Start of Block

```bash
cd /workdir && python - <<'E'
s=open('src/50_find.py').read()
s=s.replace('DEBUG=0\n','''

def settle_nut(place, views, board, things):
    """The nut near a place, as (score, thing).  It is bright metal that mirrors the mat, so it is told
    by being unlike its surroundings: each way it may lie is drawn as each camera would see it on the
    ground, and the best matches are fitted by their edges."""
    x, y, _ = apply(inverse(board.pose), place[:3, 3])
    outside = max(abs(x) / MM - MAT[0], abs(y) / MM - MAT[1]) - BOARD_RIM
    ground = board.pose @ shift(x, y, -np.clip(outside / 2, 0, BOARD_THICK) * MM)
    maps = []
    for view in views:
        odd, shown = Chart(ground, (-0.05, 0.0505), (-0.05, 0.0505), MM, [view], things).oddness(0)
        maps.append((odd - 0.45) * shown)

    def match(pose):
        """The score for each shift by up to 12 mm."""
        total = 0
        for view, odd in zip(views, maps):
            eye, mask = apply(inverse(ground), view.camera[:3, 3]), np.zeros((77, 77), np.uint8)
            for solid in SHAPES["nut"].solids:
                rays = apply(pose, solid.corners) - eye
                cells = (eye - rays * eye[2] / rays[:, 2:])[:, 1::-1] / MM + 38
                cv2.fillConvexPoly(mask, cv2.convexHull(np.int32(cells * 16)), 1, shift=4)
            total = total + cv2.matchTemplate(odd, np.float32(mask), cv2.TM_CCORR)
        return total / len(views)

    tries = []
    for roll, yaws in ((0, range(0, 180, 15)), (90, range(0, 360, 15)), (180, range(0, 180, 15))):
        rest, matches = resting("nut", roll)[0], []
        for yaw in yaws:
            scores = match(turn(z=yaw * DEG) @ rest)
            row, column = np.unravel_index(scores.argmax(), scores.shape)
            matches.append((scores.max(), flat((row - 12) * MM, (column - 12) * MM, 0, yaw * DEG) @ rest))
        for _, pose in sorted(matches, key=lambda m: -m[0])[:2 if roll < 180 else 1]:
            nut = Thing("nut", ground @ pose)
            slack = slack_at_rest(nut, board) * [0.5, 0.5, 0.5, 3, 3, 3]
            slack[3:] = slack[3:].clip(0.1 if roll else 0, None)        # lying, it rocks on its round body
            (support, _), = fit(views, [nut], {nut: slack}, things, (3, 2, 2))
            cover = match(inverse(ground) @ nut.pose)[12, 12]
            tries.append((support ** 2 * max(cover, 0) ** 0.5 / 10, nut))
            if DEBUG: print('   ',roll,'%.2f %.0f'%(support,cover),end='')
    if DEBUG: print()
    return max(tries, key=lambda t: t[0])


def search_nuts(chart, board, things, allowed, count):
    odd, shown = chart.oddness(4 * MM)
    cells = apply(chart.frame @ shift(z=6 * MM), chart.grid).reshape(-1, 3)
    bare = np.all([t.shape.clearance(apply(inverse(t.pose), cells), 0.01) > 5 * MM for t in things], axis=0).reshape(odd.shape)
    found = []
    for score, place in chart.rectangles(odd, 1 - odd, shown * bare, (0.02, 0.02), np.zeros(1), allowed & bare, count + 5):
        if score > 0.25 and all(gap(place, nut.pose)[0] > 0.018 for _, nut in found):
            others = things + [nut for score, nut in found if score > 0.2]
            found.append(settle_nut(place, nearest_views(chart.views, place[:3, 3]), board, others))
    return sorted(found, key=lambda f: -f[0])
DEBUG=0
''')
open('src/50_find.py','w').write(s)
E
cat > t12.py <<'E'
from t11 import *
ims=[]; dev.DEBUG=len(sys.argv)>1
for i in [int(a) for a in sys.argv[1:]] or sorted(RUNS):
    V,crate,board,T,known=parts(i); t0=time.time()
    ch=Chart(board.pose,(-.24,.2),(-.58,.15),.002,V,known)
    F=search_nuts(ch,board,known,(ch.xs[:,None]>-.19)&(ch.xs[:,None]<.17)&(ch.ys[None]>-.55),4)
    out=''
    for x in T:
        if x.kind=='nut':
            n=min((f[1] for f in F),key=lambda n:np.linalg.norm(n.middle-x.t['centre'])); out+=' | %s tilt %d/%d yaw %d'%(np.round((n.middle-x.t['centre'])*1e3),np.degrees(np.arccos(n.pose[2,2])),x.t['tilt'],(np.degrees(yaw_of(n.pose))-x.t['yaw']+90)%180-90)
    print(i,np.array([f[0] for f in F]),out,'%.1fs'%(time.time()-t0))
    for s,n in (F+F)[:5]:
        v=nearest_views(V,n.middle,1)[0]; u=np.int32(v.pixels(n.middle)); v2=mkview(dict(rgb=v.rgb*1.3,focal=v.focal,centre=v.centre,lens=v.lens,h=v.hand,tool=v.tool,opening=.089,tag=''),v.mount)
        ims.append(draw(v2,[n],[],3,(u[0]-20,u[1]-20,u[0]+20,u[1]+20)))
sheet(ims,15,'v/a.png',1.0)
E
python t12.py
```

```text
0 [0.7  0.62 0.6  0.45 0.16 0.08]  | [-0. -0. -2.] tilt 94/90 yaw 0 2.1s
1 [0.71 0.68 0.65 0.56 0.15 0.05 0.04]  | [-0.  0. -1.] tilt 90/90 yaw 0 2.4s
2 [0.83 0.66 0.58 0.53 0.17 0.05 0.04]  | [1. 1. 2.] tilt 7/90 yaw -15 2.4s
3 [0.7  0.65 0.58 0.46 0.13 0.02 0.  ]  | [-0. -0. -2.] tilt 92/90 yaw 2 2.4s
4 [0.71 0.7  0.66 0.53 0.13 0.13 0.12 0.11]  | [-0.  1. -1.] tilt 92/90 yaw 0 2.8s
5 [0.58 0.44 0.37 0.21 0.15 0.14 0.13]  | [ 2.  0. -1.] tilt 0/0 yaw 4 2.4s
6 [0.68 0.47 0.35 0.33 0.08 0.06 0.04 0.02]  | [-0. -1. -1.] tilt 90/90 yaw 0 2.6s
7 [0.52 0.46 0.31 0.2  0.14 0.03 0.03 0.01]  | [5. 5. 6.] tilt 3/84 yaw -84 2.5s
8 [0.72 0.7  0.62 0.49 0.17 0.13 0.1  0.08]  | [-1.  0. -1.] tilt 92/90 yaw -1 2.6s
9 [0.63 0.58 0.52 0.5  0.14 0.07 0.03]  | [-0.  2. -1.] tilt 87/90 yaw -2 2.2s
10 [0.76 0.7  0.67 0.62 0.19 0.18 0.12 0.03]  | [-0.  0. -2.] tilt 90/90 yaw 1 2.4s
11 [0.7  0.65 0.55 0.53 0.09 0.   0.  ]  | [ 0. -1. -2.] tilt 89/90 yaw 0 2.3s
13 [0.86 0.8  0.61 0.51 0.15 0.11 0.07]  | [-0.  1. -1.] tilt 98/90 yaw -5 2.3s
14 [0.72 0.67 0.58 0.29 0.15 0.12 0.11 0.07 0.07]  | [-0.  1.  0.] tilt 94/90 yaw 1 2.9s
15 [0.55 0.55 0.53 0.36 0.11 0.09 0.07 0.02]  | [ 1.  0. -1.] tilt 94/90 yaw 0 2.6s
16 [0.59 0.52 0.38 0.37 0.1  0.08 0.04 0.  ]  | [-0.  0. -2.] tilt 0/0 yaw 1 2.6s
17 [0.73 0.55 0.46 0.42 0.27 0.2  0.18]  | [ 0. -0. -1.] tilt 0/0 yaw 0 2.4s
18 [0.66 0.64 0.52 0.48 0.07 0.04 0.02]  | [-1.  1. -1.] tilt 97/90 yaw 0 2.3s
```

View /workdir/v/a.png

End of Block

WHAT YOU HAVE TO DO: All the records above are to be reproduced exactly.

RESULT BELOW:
```bash
cd /workdir && python - <<'E'
s=open('src/50_find.py').read()
s=s.replace('DEBUG=0\n','''

def settle_nut(place, views, board, things):
    """The nut near a place, as (score, thing).  It is bright metal that mirrors the mat, so it is told
    by being unlike its surroundings: each way it may lie is drawn as each camera would see it on the
    ground, and the best matches are fitted by their edges."""
    x, y, _ = apply(inverse(board.pose), place[:3, 3])
    outside = max(abs(x) / MM - MAT[0], abs(y) / MM - MAT[1]) - BOARD_RIM
    ground = board.pose @ shift(x, y, -np.clip(outside / 2, 0, BOARD_THICK) * MM)
    maps = []
    for view in views:
        odd, shown = Chart(ground, (-0.05, 0.0505), (-0.05, 0.0505), MM, [view], things).oddness(0)
        maps.append((odd - 0.45) * shown)

    def match(pose):
        """The score for each shift by up to 12 mm."""
        total = 0
        for view, odd in zip(views, maps):
            eye, mask = apply(inverse(ground), view.camera[:3, 3]), np.zeros((77, 77), np.uint8)
            for solid in SHAPES["nut"].solids:
                rays = apply(pose, solid.corners) - eye
                cells = (eye - rays * eye[2] / rays[:, 2:])[:, 1::-1] / MM + 38
                cv2.fillConvexPoly(mask, cv2.convexHull(np.int32(cells * 16)), 1, shift=4)
            total = total + cv2.matchTemplate(odd, np.float32(mask), cv2.TM_CCORR)
        return total / len(views)

    tries = []
    for roll, yaws in ((0, range(0, 180, 15)), (90, range(0, 360, 15)), (180, range(0, 180, 15))):
        rest, matches = resting("nut", roll)[0], []
        for yaw in yaws:
            scores = match(turn(z=yaw * DEG) @ rest)
            row, column = np.unravel_index(scores.argmax(), scores.shape)
            matches.append((scores.max(), flat((row - 12) * MM, (column - 12) * MM, 0, yaw * DEG) @ rest))
        for _, pose in sorted(matches, key=lambda m: -m[0])[:2 if roll < 180 else 1]:
            nut = Thing("nut", ground @ pose)
            slack = slack_at_rest(nut, board) * [0.5, 0.5, 0.5, 3, 3, 3]
            slack[3:] = slack[3:].clip(0.1 if roll else 0, None)        # lying, it rocks on its round body
            (support, _), = fit(views, [nut], {nut: slack}, things, (3, 2, 2))
            cover = match(inverse(ground) @ nut.pose)[12, 12]
            tries.append((support ** 2 * max(cover, 0) ** 0.5 / 10, nut))
            if DEBUG: print('   ',roll,'%.2f %.0f'%(support,cover),end='')
    if DEBUG: print()
    return max(tries, key=lambda t: t[0])


def search_nuts(chart, board, things, allowed, count):
    odd, shown = chart.oddness(4 * MM)
    cells = apply(chart.frame @ shift(z=6 * MM), chart.grid).reshape(-1, 3)
    bare = np.all([t.shape.clearance(apply(inverse(t.pose), cells), 0.01) > 5 * MM for t in things], axis=0).reshape(odd.shape)
    found = []
    for score, place in chart.rectangles(odd, 1 - odd, shown * bare, (0.02, 0.02), np.zeros(1), allowed & bare, count + 5):
        if score > 0.25 and all(gap(place, nut.pose)[0] > 0.018 for _, nut in found):
            others = things + [nut for score, nut in found if score > 0.2]
            found.append(settle_nut(place, nearest_views(chart.views, place[:3, 3]), board, others))
    return sorted(found, key=lambda f: -f[0])
DEBUG=0
''')
open('src/50_find.py','w').write(s)
E
cat > t12.py <<'E'
from t11 import *
ims=[]; dev.DEBUG=len(sys.argv)>1
for i in [int(a) for a in sys.argv[1:]] or sorted(RUNS):
    V,crate,board,T,known=parts(i); t0=time.time()
    ch=Chart(board.pose,(-.24,.2),(-.58,.15),.002,V,known)
    F=search_nuts(ch,board,known,(ch.xs[:,None]>-.19)&(ch.xs[:,None]<.17)&(ch.ys[None]>-.55),4)
    out=''
    for x in T:
        if x.kind=='nut':
            n=min((f[1] for f in F),key=lambda n:np.linalg.norm(n.middle-x.t['centre'])); out+=' | %s tilt %d/%d yaw %d'%(np.round((n.middle-x.t['centre'])*1e3),np.degrees(np.arccos(n.pose[2,2])),x.t['tilt'],(np.degrees(yaw_of(n.pose))-x.t['yaw']+90)%180-90)
    print(i,np.array([f[0] for f in F]),out,'%.1fs'%(time.time()-t0))
    for s,n in (F+F)[:5]:
        v=nearest_views(V,n.middle,1)[0]; u=np.int32(v.pixels(n.middle)); v2=mkview(dict(rgb=v.rgb*1.3,focal=v.focal,centre=v.centre,lens=v.lens,h=v.hand,tool=v.tool,opening=.089,tag=''),v.mount)
        ims.append(draw(v2,[n],[],3,(u[0]-20,u[1]-20,u[0]+20,u[1]+20)))
sheet(ims,15,'v/a.png',1.0)
E
python t12.py
```

```text
0 [0.7  0.62 0.6  0.45 0.16 0.08]  | [-0. -0. -2.] tilt 94/90 yaw 0 2.1s
1 [0.71 0.68 0.65 0.56 0.15 0.05 0.04]  | [-0.  0. -1.] tilt 90/90 yaw 0 2.4s
2 [0.83 0.66 0.58 0.53 0.17 0.05 0.04]  | [1. 1. 2.] tilt 7/90 yaw -15 2.4s
3 [0.7  0.65 0.58 0.46 0.13 0.02 0.  ]  | [-0. -0. -2.] tilt 92/90 yaw 2 2.4s
4 [0.71 0.7  0.66 0.53 0.13 0.13 0.12 0.11]  | [-0.  1. -1.] tilt 92/90 yaw 0 2.8s
5 [0.58 0.44 0.37 0.21 0.15 0.14 0.13]  | [ 2.  0. -1.] tilt 0/0 yaw 4 2.4s
6 [0.68 0.47 0.35 0.33 0.08 0.06 0.04 0.02]  | [-0. -1. -1.] tilt 90/90 yaw 0 2.6s
7 [0.52 0.46 0.31 0.2  0.14 0.03 0.03 0.01]  | [5. 5. 6.] tilt 3/84 yaw -84 2.5s
8 [0.72 0.7  0.62 0.49 0.17 0.13 0.1  0.08]  | [-1.  0. -1.] tilt 92/90 yaw -1 2.6s
9 [0.63 0.58 0.52 0.5  0.14 0.07 0.03]  | [-0.  2. -1.] tilt 87/90 yaw -2 2.2s
10 [0.76 0.7  0.67 0.62 0.19 0.18 0.12 0.03]  | [-0.  0. -2.] tilt 90/90 yaw 1 2.4s
11 [0.7  0.65 0.55 0.53 0.09 0.   0.  ]  | [ 0. -1. -2.] tilt 89/90 yaw 0 2.3s
13 [0.86 0.8  0.61 0.51 0.15 0.11 0.07]  | [-0.  1. -1.] tilt 98/90 yaw -5 2.3s
14 [0.72 0.67 0.58 0.29 0.15 0.12 0.11 0.07 0.07]  | [-0.  1.  0.] tilt 94/90 yaw 1 2.9s
15 [0.55 0.55 0.53 0.36 0.11 0.09 0.07 0.02]  | [ 1.  0. -1.] tilt 94/90 yaw 0 2.6s
16 [0.59 0.52 0.38 0.37 0.1  0.08 0.04 0.  ]  | [-0.  0. -2.] tilt 0/0 yaw 1 2.6s
17 [0.73 0.55 0.46 0.42 0.27 0.2  0.18]  | [ 0. -0. -1.] tilt 0/0 yaw 0 2.4s
18 [0.66 0.64 0.52 0.48 0.07 0.04 0.02]  | [-1.  1. -1.] tilt 97/90 yaw 0 2.3s
```

View /workdir/v/a.png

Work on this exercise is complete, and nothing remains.